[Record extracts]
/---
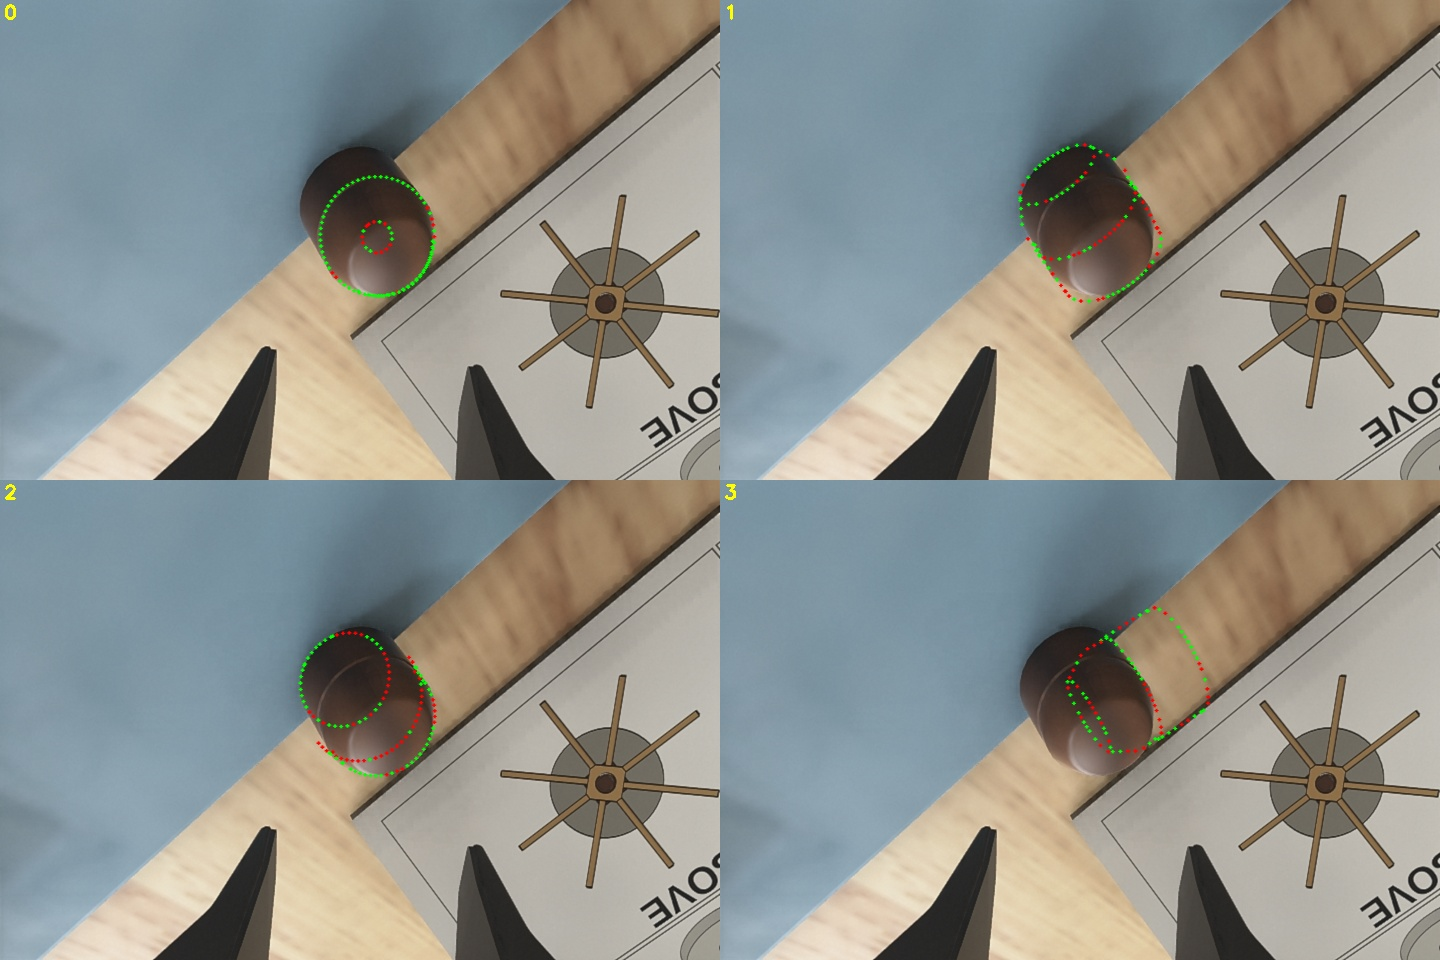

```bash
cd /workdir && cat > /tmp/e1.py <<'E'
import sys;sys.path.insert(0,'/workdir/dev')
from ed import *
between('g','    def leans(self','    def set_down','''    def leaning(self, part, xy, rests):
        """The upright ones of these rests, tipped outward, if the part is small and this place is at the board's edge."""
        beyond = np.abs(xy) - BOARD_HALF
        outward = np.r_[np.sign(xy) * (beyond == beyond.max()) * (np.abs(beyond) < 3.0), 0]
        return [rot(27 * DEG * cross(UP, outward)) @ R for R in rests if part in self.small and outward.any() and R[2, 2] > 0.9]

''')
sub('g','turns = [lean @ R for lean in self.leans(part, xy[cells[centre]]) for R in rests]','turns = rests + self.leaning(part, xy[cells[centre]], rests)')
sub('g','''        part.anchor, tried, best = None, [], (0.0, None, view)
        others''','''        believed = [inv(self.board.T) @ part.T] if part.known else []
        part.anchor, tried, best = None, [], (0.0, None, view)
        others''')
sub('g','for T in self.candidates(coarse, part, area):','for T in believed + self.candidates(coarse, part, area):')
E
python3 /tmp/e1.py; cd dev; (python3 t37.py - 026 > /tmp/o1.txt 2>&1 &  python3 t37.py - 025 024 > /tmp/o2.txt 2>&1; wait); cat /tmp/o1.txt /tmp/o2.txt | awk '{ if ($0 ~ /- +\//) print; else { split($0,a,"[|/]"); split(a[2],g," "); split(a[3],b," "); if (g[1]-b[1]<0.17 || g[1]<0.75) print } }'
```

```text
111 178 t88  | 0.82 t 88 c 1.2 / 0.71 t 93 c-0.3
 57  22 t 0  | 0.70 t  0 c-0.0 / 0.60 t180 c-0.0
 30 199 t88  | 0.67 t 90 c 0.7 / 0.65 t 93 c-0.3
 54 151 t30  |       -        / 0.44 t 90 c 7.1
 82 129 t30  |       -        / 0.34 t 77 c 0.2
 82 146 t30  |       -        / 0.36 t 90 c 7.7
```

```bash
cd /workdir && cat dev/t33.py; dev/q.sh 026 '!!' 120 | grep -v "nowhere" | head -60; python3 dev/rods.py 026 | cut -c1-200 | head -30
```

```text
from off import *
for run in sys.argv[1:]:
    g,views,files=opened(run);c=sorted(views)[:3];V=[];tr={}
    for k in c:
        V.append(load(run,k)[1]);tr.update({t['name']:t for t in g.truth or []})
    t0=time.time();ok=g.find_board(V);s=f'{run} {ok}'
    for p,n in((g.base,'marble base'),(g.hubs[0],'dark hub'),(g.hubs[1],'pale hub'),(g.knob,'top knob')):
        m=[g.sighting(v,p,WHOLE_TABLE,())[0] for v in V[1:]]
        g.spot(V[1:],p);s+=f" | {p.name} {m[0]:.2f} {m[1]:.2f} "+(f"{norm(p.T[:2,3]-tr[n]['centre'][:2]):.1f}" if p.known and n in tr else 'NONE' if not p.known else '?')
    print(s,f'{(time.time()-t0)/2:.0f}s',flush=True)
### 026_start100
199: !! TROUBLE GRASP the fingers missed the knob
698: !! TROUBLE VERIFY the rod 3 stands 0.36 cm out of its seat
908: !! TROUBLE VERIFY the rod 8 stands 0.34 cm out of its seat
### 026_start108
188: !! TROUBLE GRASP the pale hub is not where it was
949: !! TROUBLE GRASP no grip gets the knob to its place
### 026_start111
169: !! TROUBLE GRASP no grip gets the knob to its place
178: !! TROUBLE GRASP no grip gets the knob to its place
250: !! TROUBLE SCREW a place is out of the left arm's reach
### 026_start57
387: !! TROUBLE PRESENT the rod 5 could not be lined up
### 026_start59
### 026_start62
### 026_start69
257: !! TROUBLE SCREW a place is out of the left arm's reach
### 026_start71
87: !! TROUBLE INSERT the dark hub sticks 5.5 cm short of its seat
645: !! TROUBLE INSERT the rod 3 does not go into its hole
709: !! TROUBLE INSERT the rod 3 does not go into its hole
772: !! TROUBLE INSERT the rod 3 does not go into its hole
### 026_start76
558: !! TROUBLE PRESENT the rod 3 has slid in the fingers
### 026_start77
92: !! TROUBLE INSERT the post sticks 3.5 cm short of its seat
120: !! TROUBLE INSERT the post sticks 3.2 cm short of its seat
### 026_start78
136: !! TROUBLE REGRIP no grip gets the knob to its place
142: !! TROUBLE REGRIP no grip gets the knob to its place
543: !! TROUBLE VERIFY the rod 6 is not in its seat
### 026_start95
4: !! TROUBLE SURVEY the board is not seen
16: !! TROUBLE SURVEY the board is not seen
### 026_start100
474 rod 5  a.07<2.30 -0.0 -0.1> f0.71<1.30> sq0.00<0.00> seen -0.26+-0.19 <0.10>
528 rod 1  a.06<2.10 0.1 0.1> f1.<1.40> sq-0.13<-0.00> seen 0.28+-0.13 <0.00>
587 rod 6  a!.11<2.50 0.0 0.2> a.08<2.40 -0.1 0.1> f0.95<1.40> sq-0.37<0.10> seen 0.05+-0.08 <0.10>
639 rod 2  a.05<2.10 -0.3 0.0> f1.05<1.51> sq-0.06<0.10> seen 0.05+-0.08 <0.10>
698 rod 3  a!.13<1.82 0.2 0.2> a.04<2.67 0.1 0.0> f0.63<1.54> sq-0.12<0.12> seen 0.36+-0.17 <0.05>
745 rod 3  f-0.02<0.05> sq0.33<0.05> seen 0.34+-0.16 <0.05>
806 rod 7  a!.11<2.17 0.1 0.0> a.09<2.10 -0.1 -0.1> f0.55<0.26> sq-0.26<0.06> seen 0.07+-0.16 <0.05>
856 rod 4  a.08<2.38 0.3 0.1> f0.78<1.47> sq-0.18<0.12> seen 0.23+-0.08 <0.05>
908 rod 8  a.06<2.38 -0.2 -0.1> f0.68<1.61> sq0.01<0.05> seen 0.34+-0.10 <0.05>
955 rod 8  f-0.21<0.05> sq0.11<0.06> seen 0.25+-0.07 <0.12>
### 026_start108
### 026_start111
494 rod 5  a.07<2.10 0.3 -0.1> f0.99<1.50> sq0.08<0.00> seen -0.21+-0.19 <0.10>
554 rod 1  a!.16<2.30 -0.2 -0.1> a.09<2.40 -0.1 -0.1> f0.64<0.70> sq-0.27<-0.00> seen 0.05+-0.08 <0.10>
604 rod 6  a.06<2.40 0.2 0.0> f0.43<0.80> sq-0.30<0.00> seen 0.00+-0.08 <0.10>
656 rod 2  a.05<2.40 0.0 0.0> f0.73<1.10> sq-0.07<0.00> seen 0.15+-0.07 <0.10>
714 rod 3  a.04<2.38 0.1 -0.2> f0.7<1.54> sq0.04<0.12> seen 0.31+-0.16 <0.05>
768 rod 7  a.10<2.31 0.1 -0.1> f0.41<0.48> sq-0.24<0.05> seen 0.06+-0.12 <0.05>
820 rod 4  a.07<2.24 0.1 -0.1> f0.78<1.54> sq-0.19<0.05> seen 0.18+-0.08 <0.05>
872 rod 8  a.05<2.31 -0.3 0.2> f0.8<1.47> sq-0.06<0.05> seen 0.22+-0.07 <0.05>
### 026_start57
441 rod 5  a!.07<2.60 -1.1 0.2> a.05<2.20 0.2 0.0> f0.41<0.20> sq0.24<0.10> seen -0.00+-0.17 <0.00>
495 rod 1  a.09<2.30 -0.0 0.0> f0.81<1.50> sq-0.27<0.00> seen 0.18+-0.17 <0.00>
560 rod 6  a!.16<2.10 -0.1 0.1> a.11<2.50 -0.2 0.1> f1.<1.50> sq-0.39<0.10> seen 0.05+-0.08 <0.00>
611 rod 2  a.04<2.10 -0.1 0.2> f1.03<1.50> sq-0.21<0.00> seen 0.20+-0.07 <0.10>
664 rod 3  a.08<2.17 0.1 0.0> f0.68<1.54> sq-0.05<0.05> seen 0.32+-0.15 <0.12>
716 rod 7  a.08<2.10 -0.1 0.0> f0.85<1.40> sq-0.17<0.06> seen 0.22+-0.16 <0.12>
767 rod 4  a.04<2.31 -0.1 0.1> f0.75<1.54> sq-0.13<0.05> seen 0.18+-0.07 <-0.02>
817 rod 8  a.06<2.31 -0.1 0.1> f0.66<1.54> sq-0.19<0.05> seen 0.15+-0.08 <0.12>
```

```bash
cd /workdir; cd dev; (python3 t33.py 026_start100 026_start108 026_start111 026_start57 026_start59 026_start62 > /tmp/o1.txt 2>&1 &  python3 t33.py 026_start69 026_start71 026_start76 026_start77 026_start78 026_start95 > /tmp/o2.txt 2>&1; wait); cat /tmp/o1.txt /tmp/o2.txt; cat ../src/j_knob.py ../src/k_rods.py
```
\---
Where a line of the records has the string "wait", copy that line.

python3 /tmp/e1.py; cd dev; (python3 t37.py - 026 > /tmp/o1.txt 2>&1 &  python3 t37.py - 025 024 > /tmp/o2.txt 2>&1; wait); cat /tmp/o1.txt /tmp/o2.txt | awk '{ if ($0 ~ /- +\//) print; else { split($0,a,"[|/]"); split(a[2],g," "); split(a[3],b," "); if (g[1]-b[1]<0.17 || g[1]<0.75) print } }'
cd /workdir; cd dev; (python3 t33.py 026_start100 026_start108 026_start111 026_start57 026_start59 026_start62 > /tmp/o1.txt 2>&1 &  python3 t33.py 026_start69 026_start71 026_start76 026_start77 026_start78 026_start95 > /tmp/o2.txt 2>&1; wait); cat /tmp/o1.txt /tmp/o2.txt; cat ../src/j_knob.py ../src/k_rods.py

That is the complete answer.